2) Not many folks have picked up on this, but since President Trump's election there's a growing ideological split among Democrats here. The energy is all with the hard-core anti-Trump Resisters, who have allies like City Council member Helen Gym and -- often, but not always -- Mayor Kenney but who are mostly a force unto themselves. Other key leaders -- most notably labor leader and behind-the-scenes power broker John Dougherty -- want to play footsie with Trump and seem wary of unapologetic liberalism on issues such as immigration and Philadelphia's status as a "sanctuary city." This has some top pols like City Council leader Darrell Clarke looking like a deer in the headlights early in the Trump era. Could this growing gap be exploited?

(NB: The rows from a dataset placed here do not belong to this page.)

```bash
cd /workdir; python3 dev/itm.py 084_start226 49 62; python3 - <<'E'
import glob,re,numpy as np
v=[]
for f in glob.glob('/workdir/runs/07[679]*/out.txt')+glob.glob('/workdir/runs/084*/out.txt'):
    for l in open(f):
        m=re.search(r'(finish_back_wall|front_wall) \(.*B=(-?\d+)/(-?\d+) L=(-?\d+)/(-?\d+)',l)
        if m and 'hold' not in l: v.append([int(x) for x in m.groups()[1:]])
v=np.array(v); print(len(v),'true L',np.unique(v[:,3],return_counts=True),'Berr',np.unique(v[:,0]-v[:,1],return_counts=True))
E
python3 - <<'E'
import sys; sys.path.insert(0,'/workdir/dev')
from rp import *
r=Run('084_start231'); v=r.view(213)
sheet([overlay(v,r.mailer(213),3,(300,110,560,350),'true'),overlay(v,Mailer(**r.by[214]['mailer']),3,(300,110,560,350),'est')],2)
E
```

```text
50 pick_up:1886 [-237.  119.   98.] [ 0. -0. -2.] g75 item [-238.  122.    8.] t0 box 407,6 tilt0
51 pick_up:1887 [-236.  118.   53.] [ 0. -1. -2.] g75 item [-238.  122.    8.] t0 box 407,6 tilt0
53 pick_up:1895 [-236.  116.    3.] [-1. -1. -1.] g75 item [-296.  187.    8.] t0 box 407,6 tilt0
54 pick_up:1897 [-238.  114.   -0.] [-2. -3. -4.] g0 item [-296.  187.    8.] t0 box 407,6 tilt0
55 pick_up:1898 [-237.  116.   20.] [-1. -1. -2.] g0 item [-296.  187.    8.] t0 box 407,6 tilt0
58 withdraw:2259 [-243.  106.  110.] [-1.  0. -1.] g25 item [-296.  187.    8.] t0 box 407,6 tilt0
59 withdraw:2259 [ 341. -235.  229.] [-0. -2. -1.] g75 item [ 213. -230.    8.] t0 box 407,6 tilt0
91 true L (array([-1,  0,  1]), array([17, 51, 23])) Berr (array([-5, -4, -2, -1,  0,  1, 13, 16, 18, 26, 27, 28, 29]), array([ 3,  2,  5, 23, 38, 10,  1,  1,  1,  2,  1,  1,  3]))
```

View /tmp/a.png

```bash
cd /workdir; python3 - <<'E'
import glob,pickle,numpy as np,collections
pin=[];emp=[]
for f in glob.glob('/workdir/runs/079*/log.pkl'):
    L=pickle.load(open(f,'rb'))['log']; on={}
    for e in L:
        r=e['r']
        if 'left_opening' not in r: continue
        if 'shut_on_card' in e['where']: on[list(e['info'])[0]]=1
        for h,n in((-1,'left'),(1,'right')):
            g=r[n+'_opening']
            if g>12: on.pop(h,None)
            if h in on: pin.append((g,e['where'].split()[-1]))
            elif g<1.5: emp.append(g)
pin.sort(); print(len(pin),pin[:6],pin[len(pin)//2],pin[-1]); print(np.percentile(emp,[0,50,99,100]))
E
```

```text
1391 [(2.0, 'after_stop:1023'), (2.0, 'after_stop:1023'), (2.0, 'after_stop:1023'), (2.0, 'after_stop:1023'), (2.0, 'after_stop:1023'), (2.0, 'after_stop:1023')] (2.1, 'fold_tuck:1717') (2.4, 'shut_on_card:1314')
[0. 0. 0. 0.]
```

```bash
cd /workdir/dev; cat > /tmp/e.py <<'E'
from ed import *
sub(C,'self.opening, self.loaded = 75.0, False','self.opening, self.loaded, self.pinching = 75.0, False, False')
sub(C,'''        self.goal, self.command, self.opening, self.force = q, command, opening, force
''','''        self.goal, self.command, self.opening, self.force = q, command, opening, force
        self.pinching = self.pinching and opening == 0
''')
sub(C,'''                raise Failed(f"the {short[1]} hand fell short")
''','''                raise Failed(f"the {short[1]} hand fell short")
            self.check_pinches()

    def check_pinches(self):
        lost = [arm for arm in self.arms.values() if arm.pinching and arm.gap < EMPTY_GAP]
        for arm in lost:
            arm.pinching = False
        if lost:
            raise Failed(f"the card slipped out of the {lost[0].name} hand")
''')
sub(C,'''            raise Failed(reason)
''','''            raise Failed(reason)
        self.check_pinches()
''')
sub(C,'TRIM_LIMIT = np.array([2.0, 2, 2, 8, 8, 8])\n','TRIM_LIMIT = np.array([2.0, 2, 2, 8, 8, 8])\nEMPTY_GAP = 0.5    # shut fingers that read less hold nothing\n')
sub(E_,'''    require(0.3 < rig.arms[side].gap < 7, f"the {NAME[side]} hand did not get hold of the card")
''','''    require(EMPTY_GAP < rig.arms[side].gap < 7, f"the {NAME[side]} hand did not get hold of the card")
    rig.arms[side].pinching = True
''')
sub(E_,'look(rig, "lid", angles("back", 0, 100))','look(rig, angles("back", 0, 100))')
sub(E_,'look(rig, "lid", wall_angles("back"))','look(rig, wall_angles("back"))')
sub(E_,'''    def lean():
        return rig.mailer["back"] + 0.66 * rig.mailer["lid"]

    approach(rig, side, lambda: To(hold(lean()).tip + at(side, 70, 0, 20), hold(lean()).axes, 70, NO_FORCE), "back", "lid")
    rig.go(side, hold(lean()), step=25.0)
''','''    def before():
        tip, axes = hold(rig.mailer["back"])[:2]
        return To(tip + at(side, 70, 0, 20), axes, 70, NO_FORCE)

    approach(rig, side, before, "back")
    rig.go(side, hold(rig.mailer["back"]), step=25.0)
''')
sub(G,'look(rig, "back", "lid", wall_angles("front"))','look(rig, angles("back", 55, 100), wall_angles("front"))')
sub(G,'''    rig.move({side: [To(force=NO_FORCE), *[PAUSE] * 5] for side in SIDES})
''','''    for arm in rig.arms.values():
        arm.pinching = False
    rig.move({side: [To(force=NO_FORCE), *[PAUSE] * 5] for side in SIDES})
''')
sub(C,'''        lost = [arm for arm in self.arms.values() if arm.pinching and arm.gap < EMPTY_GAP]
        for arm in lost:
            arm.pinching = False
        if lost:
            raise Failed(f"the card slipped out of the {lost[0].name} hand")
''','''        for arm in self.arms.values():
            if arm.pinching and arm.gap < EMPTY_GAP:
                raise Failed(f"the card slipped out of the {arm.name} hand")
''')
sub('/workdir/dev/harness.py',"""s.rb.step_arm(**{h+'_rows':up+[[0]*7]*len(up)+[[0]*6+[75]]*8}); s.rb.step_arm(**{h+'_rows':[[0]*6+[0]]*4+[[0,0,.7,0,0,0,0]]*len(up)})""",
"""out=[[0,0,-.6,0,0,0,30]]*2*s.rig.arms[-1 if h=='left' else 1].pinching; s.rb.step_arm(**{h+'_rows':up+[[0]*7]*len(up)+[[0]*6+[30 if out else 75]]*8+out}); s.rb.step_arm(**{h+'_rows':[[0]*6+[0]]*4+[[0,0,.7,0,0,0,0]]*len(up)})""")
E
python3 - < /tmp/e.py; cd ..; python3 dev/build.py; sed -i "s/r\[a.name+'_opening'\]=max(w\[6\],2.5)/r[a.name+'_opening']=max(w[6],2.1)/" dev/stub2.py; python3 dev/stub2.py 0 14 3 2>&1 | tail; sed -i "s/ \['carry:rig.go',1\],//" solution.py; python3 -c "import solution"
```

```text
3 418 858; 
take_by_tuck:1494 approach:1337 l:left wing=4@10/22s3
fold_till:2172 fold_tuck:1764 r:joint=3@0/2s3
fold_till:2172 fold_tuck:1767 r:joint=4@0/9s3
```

3) This is the most important factor. Republicans haven't put up a fight in recent elections in part because they haven't had a galvanizing issue. They have one now...the soda tax.

I think the jury's still out on the new levy on sweetened drinks. It's doing two of the three things officials said they wanted it to do -- raising money while reducing consumption of unhealthy drinks -- and if Mayor Kenney and his allies are smart they'll have some flashy ribbon cuttings at pre-K programs and community centers over the next two-plus years to show off good things that the tax is paying for.

But it's also clear that the tax has shocked and angered everyday consumers more than administration officials expected -- and that the tax may also cause significant job losses both in the soda industry and at supermarkets. You don't need a Ph.D. in political science to know how to whip that anger into a winning campaign issue.

Whether the Philadelphia GOP -- barely above the status of a third party these days, and tarred, for better or worse, with the Trump brand -- can exploit this is another story. You can't beat somebody with nobody, and to win the Republicans would have to recruit a charismatic, outside-the-box candidate who's not on anyone's radar screen right now. The local GOP -- tiny as it is -- has its own ideological divide between its more cosmopolitan moderates and blue-collar Trump voters in rowhouse neighborhoods. And Kenney -- for all the grief he gets on talk radio and in the Philly.com comments (mostly from suburbanites) -- has remained fairly popular within the city. That's in part because of his skill in straddling the line between #TheResistance and the less-liberal union voters. For now, anyway.

Still, if I were Mayor Kenney or one of his political advisers, I'd take nothing for granted. You may recall the last time a Democratic candidate was overconfident. I don't know if Philadelphia has a neighborhood that's the exact equivalent of Wisconsin, but the mayor better make sure he doesn't forget to campaign there.